On August 4, 2015, pursuant to said solicitation, the FAA awarded the contract to Koo Design-Build, Inc. of Scottsdale, Arizona in the amount of US$1,085,100.00.

====East Bay Revitalization====
East Bay Revitalization, Inc., a California nonprofit organization, sponsored the construction of a 300 sqft energy-efficient Accessory Dwelling Unit (ADU) a.k.a.Tiny house in Richmond, California. The unit was completed in September 2016 and built using GigaCrete's GigaHouse system and materials technology. In February 2017, sponsor EBR announced commencement of construction of a 1500 sqft GigaHouse adjacent to the Richmond ADU.

====Habitat for Humanity of Sonoma County (Sonoma Wildfire Cottage Initiative)====
Habitat for Humanity of Sonoma County, California, is one of 1,400 affiliates of Habitat for Humanity International.

On June 6, 2018, Habitat for Humanity of Sonoma County announced a Sonoma Wildfire Cottage Initiative, a pilot project of temporary cottages showcasing a variety of innovative construction technologies for the purpose of evaluation. Three firms were selected to participate in the test, viz., Connect Homes, West Coast SIPs, and Giga Crete/Presidio Realty Advisors.

As reported on June 13, 2018, in Builder magazine, the then-interim CEO of Habitat for Humanity of Sonoma County, Mr. John Kennedy, chairman of the board, stated, “The devastating October (2017) wildfires destroyed over 5,200 homes in Sonoma County, which made our housing crisis dramatically worse. This pilot project helps us quickly evaluate a variety of technologies while simultaneously helping families in dire need of stable temporary housing."

Construction for the pilot program commenced October 12, 2018, on the Medtronic Fountaingrove campus in Santa Rosa, California.

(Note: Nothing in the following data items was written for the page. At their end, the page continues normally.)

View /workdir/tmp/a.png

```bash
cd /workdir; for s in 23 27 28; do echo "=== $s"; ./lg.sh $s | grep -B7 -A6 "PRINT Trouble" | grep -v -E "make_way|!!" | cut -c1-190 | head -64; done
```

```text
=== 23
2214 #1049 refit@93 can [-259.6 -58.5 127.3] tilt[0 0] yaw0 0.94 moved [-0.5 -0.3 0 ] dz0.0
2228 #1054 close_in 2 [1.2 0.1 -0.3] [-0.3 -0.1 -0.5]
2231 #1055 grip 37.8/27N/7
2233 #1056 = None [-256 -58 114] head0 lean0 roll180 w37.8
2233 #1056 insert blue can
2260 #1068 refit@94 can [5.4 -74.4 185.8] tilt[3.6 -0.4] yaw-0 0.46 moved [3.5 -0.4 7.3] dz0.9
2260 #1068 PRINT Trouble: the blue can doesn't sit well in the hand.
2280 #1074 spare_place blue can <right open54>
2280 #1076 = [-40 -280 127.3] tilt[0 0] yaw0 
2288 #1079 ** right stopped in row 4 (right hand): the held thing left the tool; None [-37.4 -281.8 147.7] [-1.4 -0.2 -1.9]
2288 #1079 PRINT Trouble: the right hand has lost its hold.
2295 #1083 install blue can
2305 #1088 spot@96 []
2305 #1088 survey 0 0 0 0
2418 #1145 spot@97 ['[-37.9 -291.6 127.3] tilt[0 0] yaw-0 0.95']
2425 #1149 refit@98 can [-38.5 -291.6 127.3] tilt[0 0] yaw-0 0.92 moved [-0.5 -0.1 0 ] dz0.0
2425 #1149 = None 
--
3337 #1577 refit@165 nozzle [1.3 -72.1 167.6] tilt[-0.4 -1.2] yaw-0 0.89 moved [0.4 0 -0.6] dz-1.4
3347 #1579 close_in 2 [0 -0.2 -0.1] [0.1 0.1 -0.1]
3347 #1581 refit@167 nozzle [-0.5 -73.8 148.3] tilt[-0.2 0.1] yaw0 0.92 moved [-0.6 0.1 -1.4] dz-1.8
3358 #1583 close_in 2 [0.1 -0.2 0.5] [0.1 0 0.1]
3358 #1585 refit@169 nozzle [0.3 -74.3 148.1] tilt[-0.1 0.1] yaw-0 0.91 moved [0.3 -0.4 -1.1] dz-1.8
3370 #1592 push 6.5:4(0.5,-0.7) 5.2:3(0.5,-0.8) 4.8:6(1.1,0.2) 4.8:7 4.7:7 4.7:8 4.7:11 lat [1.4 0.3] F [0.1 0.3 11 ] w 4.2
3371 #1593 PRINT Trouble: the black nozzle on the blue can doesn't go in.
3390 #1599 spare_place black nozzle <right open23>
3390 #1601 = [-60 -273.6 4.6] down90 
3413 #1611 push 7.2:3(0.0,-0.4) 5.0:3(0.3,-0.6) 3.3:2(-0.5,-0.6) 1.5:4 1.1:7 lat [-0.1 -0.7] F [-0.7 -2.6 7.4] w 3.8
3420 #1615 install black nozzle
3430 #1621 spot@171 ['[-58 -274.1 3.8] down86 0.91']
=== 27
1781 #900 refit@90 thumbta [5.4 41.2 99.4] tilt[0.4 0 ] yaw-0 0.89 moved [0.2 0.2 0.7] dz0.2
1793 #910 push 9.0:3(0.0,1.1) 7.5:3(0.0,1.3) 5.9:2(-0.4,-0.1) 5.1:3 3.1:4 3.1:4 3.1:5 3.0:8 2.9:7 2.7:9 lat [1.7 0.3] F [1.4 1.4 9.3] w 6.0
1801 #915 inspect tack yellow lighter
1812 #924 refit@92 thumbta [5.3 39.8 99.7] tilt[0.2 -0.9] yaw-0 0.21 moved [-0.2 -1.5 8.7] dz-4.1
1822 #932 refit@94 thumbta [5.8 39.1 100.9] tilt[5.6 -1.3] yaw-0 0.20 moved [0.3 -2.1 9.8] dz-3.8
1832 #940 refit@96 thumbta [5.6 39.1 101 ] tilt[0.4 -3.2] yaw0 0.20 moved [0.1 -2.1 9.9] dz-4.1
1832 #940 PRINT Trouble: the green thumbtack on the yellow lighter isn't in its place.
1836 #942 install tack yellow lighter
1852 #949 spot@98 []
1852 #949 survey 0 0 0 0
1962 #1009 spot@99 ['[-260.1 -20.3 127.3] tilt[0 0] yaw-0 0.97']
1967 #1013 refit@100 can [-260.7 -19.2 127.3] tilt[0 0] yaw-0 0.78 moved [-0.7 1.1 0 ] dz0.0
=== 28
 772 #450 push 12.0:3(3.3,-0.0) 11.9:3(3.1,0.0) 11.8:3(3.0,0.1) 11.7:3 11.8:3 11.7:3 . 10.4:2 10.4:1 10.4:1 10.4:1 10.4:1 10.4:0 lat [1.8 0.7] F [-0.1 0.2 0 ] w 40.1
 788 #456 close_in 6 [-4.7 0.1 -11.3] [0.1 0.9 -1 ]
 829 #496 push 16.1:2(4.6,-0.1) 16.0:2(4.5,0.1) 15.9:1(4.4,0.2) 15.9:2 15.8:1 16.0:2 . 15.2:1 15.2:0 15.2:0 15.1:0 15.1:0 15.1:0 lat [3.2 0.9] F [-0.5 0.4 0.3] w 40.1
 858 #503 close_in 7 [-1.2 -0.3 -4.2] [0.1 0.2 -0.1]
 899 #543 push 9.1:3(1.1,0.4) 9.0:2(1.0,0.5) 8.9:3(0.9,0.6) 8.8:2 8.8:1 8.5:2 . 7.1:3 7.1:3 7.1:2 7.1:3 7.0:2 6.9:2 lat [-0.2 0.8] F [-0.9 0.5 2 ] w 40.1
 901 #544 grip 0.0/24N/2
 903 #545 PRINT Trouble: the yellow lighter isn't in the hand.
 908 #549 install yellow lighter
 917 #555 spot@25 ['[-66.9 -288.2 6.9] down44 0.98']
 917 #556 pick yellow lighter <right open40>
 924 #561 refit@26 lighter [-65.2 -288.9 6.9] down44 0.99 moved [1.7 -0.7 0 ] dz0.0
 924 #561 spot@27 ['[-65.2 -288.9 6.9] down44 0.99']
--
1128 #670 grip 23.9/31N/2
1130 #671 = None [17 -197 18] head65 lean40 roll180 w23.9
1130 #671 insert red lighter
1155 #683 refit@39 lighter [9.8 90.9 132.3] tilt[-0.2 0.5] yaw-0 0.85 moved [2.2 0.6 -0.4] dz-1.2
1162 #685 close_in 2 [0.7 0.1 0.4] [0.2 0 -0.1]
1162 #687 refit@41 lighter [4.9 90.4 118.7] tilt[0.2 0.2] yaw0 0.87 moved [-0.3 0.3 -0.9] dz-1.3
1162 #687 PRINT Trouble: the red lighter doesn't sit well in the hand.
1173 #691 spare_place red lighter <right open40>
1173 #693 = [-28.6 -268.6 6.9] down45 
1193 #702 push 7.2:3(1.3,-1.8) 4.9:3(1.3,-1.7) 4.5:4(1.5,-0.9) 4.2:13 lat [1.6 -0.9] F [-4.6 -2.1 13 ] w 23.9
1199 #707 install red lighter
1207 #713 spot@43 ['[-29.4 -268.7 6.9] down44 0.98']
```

On August 16, 2019, the North Bay Business Journal reported, "The first five 'wildfire cottages' built for survivors of the October 2017 blazes that destroyed thousands of Santa Rosa homes were dedicated Friday on land donated by Medtronic during a ceremony honoring the many partners involved."

==Awards==

===Popular Mechanics===
In 2007, Popular Mechanics magazine awarded a Best in Green Design to panels made with GigaCrete hydraulic cement and waste materials.

===U.S. Department of Energy Builders Challenge===
In 2009, Next Gen 09 LLC, in partnership with the U.S. Department of Energy Builders Challenge program, built a high-performance 5200 sqft ICF demonstration home outside Las Vegas, Nevada. A score of 70 or less on the Energy Smart Home Scale qualifies for the Builders Challenge. The Pittsburgh Post-Gazette, citing GigaCrete PlasterMax as the interior wall finish of the NextGen home, wrote: "[PlasterMax is] a mineral-based hydraulic cement made with recycled waste materials such as fly ash. Sprayed over ordinary drywall and then troweled smooth, it's lighter than conventional concrete and also won't shrink or crack; it's also bullet and blast resistant."

===ICF Builder Magazine===
The 2016 ICF Builder Award Winner for Best in Class Small Residential is an ICF home erected in Corte Madera, California. GigaCrete interior and exterior plasters were applied directly over ICF wall surfaces.